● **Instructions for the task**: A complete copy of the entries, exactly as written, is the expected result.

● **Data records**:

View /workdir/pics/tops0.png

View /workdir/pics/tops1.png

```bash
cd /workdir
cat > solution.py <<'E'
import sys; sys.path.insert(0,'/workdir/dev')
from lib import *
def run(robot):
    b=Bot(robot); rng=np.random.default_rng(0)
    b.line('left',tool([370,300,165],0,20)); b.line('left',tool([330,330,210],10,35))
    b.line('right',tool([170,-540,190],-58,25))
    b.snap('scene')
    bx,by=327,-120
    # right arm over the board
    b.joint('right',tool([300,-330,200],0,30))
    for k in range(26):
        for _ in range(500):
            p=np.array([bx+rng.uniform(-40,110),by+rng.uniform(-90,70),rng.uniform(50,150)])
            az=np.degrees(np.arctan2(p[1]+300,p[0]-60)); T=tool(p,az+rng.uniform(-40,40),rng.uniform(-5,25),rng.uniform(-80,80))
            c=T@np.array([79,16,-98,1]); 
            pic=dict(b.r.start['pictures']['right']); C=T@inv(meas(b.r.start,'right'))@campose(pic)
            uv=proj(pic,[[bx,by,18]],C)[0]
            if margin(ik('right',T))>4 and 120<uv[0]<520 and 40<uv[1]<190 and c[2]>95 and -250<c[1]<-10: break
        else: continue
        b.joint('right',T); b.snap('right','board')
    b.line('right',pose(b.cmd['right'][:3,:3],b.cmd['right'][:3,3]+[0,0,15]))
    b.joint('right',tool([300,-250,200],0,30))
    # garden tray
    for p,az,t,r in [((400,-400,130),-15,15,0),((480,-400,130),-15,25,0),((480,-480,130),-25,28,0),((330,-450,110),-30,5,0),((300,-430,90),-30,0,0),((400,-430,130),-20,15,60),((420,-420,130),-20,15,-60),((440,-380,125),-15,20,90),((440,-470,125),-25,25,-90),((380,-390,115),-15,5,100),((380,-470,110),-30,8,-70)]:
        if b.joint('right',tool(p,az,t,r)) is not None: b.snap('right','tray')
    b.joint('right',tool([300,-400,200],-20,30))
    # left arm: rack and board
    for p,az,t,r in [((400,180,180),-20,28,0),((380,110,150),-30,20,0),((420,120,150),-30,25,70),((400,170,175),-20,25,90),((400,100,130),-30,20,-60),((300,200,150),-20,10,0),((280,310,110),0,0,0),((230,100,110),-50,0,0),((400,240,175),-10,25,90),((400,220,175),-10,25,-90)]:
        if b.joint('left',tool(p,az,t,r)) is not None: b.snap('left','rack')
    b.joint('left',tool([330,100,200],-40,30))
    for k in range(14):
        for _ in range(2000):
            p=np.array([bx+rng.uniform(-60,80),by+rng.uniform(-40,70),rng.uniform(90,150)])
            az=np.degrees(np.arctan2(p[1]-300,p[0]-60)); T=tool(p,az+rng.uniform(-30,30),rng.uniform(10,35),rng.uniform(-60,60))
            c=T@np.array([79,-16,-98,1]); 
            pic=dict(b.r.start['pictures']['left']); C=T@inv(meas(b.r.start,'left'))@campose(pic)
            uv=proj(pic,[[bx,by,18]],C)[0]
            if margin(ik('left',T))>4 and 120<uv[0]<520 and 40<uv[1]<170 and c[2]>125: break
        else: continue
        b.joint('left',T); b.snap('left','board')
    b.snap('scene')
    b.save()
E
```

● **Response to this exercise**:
View /workdir/pics/tops0.png

View /workdir/pics/tops1.png

```bash
cd /workdir
cat > solution.py <<'E'
import sys; sys.path.insert(0,'/workdir/dev')
from lib import *
def run(robot):
    b=Bot(robot); rng=np.random.default_rng(0)
    b.line('left',tool([370,300,165],0,20)); b.line('left',tool([330,330,210],10,35))
    b.line('right',tool([170,-540,190],-58,25))
    b.snap('scene')
    bx,by=327,-120
    # right arm over the board
    b.joint('right',tool([300,-330,200],0,30))
    for k in range(26):
        for _ in range(500):
            p=np.array([bx+rng.uniform(-40,110),by+rng.uniform(-90,70),rng.uniform(50,150)])
            az=np.degrees(np.arctan2(p[1]+300,p[0]-60)); T=tool(p,az+rng.uniform(-40,40),rng.uniform(-5,25),rng.uniform(-80,80))
            c=T@np.array([79,16,-98,1]); 
            pic=dict(b.r.start['pictures']['right']); C=T@inv(meas(b.r.start,'right'))@campose(pic)
            uv=proj(pic,[[bx,by,18]],C)[0]
            if margin(ik('right',T))>4 and 120<uv[0]<520 and 40<uv[1]<190 and c[2]>95 and -250<c[1]<-10: break
        else: continue
        b.joint('right',T); b.snap('right','board')
    b.line('right',pose(b.cmd['right'][:3,:3],b.cmd['right'][:3,3]+[0,0,15]))
    b.joint('right',tool([300,-250,200],0,30))
    # garden tray
    for p,az,t,r in [((400,-400,130),-15,15,0),((480,-400,130),-15,25,0),((480,-480,130),-25,28,0),((330,-450,110),-30,5,0),((300,-430,90),-30,0,0),((400,-430,130),-20,15,60),((420,-420,130),-20,15,-60),((440,-380,125),-15,20,90),((440,-470,125),-25,25,-90),((380,-390,115),-15,5,100),((380,-470,110),-30,8,-70)]:
        if b.joint('right',tool(p,az,t,r)) is not None: b.snap('right','tray')
    b.joint('right',tool([300,-400,200],-20,30))
    # left arm: rack and board
    for p,az,t,r in [((400,180,180),-20,28,0),((380,110,150),-30,20,0),((420,120,150),-30,25,70),((400,170,175),-20,25,90),((400,100,130),-30,20,-60),((300,200,150),-20,10,0),((280,310,110),0,0,0),((230,100,110),-50,0,0),((400,240,175),-10,25,90),((400,220,175),-10,25,-90)]:
        if b.joint('left',tool(p,az,t,r)) is not None: b.snap('left','rack')
    b.joint('left',tool([330,100,200],-40,30))
    for k in range(14):
        for _ in range(2000):
            p=np.array([bx+rng.uniform(-60,80),by+rng.uniform(-40,70),rng.uniform(90,150)])
            az=np.degrees(np.arctan2(p[1]-300,p[0]-60)); T=tool(p,az+rng.uniform(-30,30),rng.uniform(10,35),rng.uniform(-60,60))
            c=T@np.array([79,-16,-98,1]); 
            pic=dict(b.r.start['pictures']['left']); C=T@inv(meas(b.r.start,'left'))@campose(pic)
            uv=proj(pic,[[bx,by,18]],C)[0]
            if margin(ik('left',T))>4 and 120<uv[0]<520 and 40<uv[1]<170 and c[2]>125: break
        else: continue
        b.joint('left',T); b.snap('left','board')
    b.snap('scene')
    b.save()
E
```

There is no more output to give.